I'm very new to coding so I appreciate any help. I've tried multiple different strategies to try and load the json file. None with success. This is the current code:

file_path = os.path.join('C:/Users/ed/Desktop/intents.json')

with open(file_path, encoding='cp1252') as f:
    intents = json.load(f)

This is the intents.json file. I've ran it through a json validator and it has come back as valid. Here is the code:

{
    "intents": [{
            "tag": "greeting",
            "patterns": ["Hi there", "Hello", "Hey", "Hi"],
            "responses": ["Hello, how can I help you?", "Hi there! How can I assist you today?", "Hi! How may I assist you?", "Hello!

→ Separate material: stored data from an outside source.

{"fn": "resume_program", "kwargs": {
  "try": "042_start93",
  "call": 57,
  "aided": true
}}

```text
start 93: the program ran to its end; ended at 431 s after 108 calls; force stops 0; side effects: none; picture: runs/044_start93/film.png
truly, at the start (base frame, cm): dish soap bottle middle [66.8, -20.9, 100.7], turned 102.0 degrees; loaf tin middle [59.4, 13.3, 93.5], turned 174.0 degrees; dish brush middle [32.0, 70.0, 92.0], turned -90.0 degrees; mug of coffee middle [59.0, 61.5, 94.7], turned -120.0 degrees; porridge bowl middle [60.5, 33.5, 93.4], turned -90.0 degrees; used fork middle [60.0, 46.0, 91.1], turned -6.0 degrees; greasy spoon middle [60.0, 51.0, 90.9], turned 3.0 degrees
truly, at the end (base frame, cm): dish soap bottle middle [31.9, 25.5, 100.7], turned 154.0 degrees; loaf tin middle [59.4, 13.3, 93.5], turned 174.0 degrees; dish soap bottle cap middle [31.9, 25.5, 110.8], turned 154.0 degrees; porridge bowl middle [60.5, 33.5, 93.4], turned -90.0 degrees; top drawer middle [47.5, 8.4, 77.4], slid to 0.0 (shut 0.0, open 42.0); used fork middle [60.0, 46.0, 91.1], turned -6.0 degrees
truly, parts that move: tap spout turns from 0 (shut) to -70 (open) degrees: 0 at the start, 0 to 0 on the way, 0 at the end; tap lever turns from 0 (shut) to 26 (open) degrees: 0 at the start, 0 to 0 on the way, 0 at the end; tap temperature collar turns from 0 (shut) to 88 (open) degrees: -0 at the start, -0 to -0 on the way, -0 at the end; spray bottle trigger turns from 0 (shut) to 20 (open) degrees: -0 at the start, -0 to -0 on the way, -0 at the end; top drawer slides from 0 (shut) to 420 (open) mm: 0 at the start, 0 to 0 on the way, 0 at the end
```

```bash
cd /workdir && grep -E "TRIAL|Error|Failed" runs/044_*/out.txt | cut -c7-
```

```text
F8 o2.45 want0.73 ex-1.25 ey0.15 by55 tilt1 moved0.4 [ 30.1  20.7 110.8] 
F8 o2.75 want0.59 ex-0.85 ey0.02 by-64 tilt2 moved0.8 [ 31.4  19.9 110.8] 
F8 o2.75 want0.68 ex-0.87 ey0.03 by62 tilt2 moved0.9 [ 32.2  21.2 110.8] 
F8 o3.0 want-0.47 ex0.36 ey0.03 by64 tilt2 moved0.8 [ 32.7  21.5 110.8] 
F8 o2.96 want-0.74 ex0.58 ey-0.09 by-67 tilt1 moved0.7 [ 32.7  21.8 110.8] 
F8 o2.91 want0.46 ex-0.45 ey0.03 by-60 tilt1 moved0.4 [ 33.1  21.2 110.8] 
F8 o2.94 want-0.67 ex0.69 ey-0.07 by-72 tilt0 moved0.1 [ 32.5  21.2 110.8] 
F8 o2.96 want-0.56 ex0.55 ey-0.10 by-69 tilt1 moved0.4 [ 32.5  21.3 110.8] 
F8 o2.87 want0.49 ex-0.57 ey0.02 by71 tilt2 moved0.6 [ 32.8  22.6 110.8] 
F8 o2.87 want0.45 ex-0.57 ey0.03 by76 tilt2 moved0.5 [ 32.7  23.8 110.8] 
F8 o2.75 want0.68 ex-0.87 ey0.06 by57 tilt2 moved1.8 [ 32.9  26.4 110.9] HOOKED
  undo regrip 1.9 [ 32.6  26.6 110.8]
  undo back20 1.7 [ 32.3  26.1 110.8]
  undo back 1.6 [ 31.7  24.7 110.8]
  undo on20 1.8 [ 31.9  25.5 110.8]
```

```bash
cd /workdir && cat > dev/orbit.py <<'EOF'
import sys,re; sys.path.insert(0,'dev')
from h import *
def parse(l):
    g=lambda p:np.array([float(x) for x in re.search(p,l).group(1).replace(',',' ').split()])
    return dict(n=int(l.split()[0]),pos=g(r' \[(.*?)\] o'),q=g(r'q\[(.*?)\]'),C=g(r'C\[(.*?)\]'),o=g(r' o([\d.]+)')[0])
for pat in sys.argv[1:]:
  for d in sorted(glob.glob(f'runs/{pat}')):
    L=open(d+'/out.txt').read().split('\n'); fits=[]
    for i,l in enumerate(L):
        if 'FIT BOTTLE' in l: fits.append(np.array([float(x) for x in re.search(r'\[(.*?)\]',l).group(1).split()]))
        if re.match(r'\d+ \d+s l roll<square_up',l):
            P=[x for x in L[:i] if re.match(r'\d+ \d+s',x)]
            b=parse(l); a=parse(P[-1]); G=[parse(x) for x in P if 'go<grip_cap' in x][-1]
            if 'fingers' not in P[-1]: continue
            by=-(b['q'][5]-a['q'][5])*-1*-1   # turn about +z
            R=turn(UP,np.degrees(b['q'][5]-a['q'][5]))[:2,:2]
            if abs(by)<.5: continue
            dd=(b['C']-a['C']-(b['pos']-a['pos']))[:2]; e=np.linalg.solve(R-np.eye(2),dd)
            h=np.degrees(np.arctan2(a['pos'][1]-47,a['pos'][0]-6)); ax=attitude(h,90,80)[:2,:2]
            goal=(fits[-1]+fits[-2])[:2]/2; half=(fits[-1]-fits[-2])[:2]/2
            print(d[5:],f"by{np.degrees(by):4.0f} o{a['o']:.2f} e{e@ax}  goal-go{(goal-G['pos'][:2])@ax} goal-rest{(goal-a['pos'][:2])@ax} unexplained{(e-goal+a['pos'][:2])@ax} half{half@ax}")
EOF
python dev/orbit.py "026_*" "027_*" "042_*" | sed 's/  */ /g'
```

How can I help you today?"]
        },
        {
            "tag": "goodbye",
            "patterns": ["Bye", "See you later", "Goodbye", "Have a nice day"],
            "responses": ["Goodbye! Have a nice day", "See you later!", "Hope to see you soon!", "Take care!"]
        },
        {
            "tag": "thanks",
            "patterns": ["Thanks", "Thank you", "That's helpful", "Thank's a lot"],
            "responses": ["You're welcome!", "Anytime!", "Glad I could help!", "No problem!"]
        }
    ]
}

I have a multitude of errors coming back but the most prominent ones are these:

-  raise JSONDecodeError("Expecting value", s, err.value) from None
 json.decoder.JSONDecodeError: Expecting value: line 1 column 1 (char 0)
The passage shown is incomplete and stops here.